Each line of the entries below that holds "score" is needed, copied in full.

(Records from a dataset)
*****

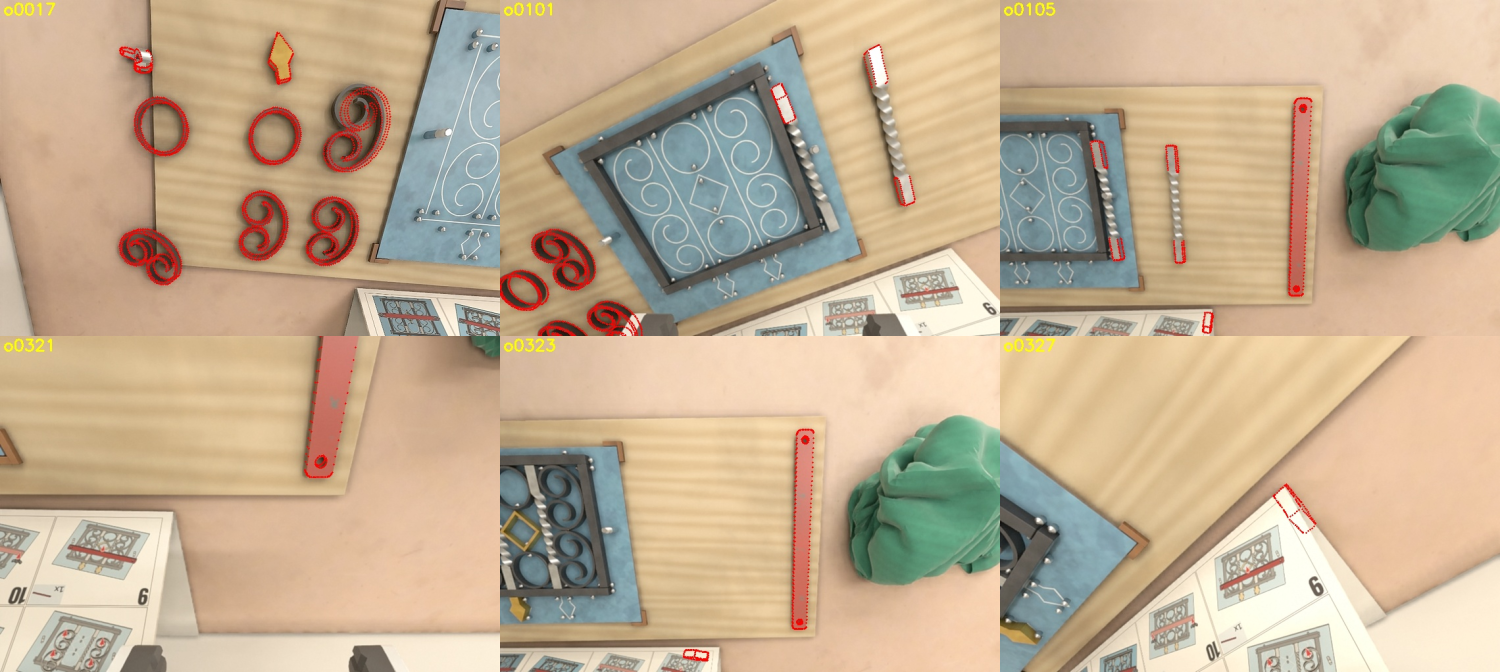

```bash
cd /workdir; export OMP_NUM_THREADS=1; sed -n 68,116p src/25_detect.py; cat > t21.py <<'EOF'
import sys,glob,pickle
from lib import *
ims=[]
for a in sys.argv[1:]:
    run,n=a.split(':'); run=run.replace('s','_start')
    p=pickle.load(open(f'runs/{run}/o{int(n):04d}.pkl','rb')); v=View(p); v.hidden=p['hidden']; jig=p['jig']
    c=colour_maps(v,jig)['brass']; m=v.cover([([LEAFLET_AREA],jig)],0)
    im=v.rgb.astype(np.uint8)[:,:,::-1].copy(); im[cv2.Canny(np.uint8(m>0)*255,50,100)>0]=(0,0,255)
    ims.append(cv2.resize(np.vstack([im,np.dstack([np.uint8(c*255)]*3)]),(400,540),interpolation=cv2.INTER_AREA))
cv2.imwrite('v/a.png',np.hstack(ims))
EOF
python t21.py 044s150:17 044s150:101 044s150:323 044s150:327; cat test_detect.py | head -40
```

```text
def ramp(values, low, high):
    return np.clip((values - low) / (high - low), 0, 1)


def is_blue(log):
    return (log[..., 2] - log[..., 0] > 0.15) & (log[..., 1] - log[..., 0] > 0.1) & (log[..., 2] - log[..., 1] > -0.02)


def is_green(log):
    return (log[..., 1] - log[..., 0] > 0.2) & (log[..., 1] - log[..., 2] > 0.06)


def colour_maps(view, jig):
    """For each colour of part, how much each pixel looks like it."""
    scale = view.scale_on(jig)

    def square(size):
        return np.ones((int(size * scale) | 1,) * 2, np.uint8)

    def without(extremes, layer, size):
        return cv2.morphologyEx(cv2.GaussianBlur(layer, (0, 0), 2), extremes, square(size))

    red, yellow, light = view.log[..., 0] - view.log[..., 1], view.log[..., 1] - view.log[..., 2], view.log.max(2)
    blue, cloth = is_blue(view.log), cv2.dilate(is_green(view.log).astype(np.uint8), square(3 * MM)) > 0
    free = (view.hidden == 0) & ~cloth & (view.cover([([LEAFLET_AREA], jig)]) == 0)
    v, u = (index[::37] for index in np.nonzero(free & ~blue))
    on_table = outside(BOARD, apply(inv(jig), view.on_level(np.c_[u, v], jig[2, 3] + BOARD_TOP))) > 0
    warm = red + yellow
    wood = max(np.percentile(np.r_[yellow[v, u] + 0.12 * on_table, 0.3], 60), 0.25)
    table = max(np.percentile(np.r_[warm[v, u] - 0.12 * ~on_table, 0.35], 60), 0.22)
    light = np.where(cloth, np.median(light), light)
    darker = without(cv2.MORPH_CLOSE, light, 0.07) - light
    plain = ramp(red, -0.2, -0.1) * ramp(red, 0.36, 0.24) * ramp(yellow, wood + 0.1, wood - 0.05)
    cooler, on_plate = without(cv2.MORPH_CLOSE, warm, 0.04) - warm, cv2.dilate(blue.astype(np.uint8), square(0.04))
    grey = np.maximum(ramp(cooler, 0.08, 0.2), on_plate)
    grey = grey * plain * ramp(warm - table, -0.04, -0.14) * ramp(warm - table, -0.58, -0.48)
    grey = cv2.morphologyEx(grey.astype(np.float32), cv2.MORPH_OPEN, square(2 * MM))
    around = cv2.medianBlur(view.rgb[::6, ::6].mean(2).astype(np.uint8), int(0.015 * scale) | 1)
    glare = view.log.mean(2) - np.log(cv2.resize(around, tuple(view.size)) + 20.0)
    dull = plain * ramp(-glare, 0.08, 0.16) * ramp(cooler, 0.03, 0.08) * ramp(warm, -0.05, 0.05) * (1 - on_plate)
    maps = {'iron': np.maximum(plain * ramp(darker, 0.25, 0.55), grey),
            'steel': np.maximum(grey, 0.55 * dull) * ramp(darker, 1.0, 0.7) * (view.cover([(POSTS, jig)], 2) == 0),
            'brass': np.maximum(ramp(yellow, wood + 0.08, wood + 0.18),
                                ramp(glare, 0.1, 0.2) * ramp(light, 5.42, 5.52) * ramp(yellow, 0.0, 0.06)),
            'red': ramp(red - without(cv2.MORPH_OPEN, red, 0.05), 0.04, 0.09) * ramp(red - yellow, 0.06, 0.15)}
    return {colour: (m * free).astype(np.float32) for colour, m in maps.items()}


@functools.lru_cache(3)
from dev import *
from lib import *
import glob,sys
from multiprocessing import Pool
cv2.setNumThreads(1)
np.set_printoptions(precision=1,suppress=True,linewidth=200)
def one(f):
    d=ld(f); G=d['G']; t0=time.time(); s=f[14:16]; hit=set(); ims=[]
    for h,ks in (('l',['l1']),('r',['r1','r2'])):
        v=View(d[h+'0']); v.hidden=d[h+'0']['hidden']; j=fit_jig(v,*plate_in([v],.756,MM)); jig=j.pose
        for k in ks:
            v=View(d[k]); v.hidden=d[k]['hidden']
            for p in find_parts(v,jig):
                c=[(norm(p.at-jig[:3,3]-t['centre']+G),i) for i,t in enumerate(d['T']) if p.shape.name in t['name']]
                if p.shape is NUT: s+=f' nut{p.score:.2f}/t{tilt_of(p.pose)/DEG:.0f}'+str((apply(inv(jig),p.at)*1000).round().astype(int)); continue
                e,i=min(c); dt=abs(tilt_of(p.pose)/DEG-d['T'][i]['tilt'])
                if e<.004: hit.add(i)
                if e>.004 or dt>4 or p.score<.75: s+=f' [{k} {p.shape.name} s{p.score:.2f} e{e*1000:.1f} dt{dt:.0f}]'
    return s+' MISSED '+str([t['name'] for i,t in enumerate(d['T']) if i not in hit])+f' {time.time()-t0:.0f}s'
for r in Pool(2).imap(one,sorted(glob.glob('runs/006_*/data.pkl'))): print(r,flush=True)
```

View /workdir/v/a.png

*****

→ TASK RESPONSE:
                if p.shape is NUT: s+=f' nut{p.score:.2f}/t{tilt_of(p.pose)/DEG:.0f}'+str((apply(inv(jig),p.at)*1000).round().astype(int)); continue
                if e>.004 or dt>4 or p.score<.75: s+=f' [{k} {p.shape.name} s{p.score:.2f} e{e*1000:.1f} dt{dt:.0f}]'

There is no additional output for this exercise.